Слуги света, воины тьмы - Эрик Ниланд
Шрифт:
Интервал:
Закладка:
С одной стороны располагались ниши, украшенные различными произведениями искусства. В одной стояла греческая ваза, в другой — бронзовый вавилонский крылатый бык, в третьей — глиняный китайский воин эпохи Хань в натуральную величину.
Эти реликвии были защищены от солнца стеклом. Только так и можно было обращаться с древностями: оберегать их, понимая, насколько они хрупки и не терпят ничьих прикосновений.
Одри знала, что слишком многие из ее родственников обожают ритуалы, подвержены предрассудкам и блюдут традиции — при том, что им следовало бы думать прежде всего о будущем.
Другая сторона галереи открывалась к морю. Волны бились о скалы, словно сочувствуя тревоге Одри.
— Дети будут в безопасности? — спросила она у Генри.
— Конечно, — ответил он немного обиженно. — Обещаю тебе. С ними будут обращаться так, словно они мои собственные дети.
Одри остановилась и нахмурилась.
— Я хотел сказать: лучше, чем с моими собственными детьми.
У Генри было двое сыновей. Ни один из них не прожил долго… или хорошо.
Одри ускорила шаг.
— Напомни мне, почему я тебя не убила?
Генри не ответил на ее вопрос.
— Пока детям ничто не грозит, — торжественно произнес он, — но я не могу гарантировать, что ситуация останется неизменной после беседы с Сенатом.
— После допроса, — поправила его Одри.
— Если угодно.
Галерея нависала над белыми скалами.
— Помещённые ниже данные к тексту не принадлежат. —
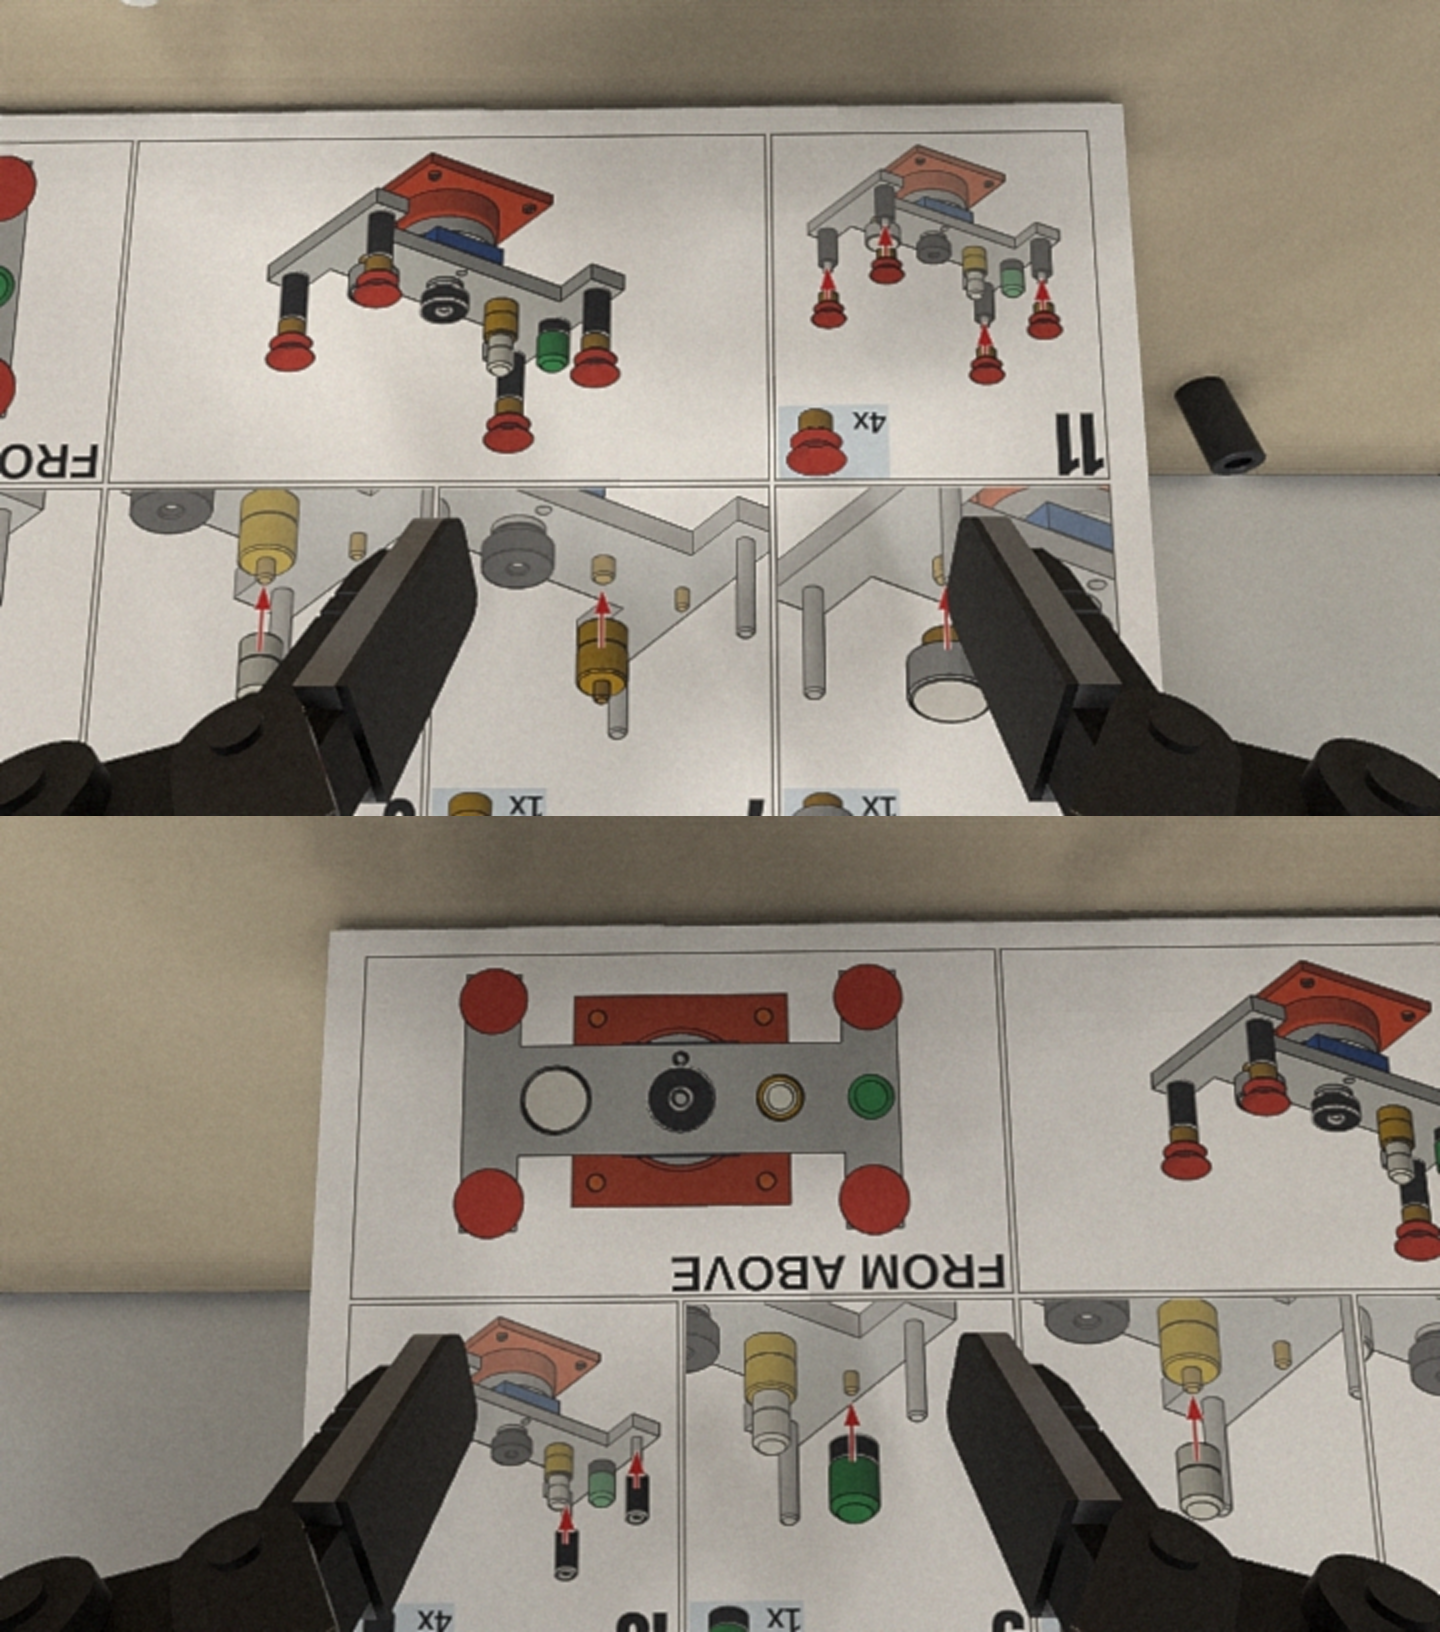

Одри встала у парапета. Брызги морской воды попали ей на лицо, порыв ветра взъерошил волосы. Она сделала глубокий вдох. Лазурные волны Эгейского моря были покрыты барашками пены.
— Как не похоже на Тихий океан, — сказала она. — Я скучала по этому морю.
Генри встал рядом с ней и беспечно оперся о парапет.
— Мне жаль, что ты покинула нас. Понимаю, тебе пришлось это сделать… в смысле, попытаться. — Он устремил взгляд на плещущееся в ста метрах внизу море. — И жаль, что твое возвращение так мрачно. Я буду с тобой во время этих испытаний.
Одри осторожно взглянула на Генри. Красив и выглядит безукоризненно. Он был ей почти братом, а для их народа это означало много чего… но о доверии не могло быть и речи. Она любила Генри, но обращаться с ним следовало как с бешеным волком.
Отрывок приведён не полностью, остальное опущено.